Tutoring their fellow students
[attach]5960[/attach]Noelle Georgeff has had an entrepreneurial spirit since her days as a squeegee kid growing up on a farm with no running water near Brussels, Ontario.
“As a treat we would get to go to the drive-in movies — we’d get in our pajamas before we’d go — and we’d have our Windex and our paper towel and we’d go around to the cars and clean their windshields,” she says. “They thought we were so cute they’d pay us like a dollar, which was a lot back in 1973.”
After running several small businesses over the years, including a gymnastics company and a home staging business, the Beach resident recently launched a new tutoring endeavour.
Through The Teenage Tutors, Georgeff pairs honour roll students Mia Shabsove, Cassidy Timlin, Emma Clarke, Luc Ainsworth-Wiebe and her daughter Veronika, with younger children for one-on-one learning and homework help in subjects like English, math and science.
“There’s more of a rapport with someone that’s a little bit older,” she says. “Say it’s a girl in grade 6 and here’s someone in grade 11 on the honour roll, on the cross-country team, they want to be just like her.”
Through the sessions, she hopes the learners become more confident and get better academically. Since they started in February, she says parents have already told her they’ve seen a noticeable transformation in their children.
“I’ve received great feedback from parents,” she says. “Danielle feels more confident reading, she’s picking up a book now as opposed to turning the TV on — I think that is huge.”
In addition to the teenagers serving as role models, she says they also gain work experience as tutors, which will help them apply to jobs in the future since it’s a challenge to find employment without experience.
Timlin, who is in grade 12 at Malvern Collegiate Institute, says tutoring is a good job opportunity for teenagers who want to do something other than babysitting. She grew up in the neighbourhood and says she likes how the community supports small businesses like The Teenage Tutors.
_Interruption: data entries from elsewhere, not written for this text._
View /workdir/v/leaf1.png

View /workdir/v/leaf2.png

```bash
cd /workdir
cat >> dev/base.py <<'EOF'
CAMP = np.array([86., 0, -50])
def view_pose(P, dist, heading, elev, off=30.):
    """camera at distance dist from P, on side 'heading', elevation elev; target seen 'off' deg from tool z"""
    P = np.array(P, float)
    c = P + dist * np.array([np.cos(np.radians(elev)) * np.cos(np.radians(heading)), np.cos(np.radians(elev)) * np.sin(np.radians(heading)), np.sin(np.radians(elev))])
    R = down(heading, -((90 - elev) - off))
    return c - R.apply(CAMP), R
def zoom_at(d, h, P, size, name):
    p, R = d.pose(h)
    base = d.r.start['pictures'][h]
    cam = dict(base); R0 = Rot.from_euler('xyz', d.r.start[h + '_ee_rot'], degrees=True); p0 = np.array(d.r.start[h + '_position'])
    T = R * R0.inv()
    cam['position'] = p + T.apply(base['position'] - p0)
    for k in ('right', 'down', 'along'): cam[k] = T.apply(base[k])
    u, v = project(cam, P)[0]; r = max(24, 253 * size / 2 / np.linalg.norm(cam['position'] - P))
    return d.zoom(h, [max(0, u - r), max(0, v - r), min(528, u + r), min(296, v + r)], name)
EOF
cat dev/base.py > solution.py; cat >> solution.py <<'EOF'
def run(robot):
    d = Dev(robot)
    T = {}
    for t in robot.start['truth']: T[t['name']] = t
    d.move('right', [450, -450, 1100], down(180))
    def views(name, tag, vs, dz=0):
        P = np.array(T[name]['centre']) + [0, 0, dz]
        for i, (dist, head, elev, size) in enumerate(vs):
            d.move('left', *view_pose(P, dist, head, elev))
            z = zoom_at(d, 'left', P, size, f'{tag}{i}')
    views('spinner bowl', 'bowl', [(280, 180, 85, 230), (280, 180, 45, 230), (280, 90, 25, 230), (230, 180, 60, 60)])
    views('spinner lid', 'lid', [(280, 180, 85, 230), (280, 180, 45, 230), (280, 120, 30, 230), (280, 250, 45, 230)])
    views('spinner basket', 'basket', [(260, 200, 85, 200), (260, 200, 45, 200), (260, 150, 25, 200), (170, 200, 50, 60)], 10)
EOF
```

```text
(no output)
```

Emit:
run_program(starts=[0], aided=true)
“There’s a little girl I tutor in English and writing, when I first got her it probably took her about 6 minutes to get through one page in a book, now she’s definitely improved and is getting faster,” she says. “Someone outside of her family giving her support has allowed her to improve and want to read.”
Her coworker Shabsove, a grade 11 student at Malvern, says it’s been rewarding to see the progression students have made over the last few months and how happy they are with their grades.
“One of the students that I’m tutoring with math, it’s great, she came back with her math test and got 100 percent on it,” she adds.
The younger Georgeff, who is also in grade 11 at Malvern, says she enjoys being able to work with kids as both a tutor and a tennis coach.
“Whether they need help in math or science, we have different strengths and I think from those strengths we’re able to pass on our knowledge and help other students with what they’re struggling with,” she says. “I think for me, the most rewarding part of it is seeing the success. It’s just really satisfying.”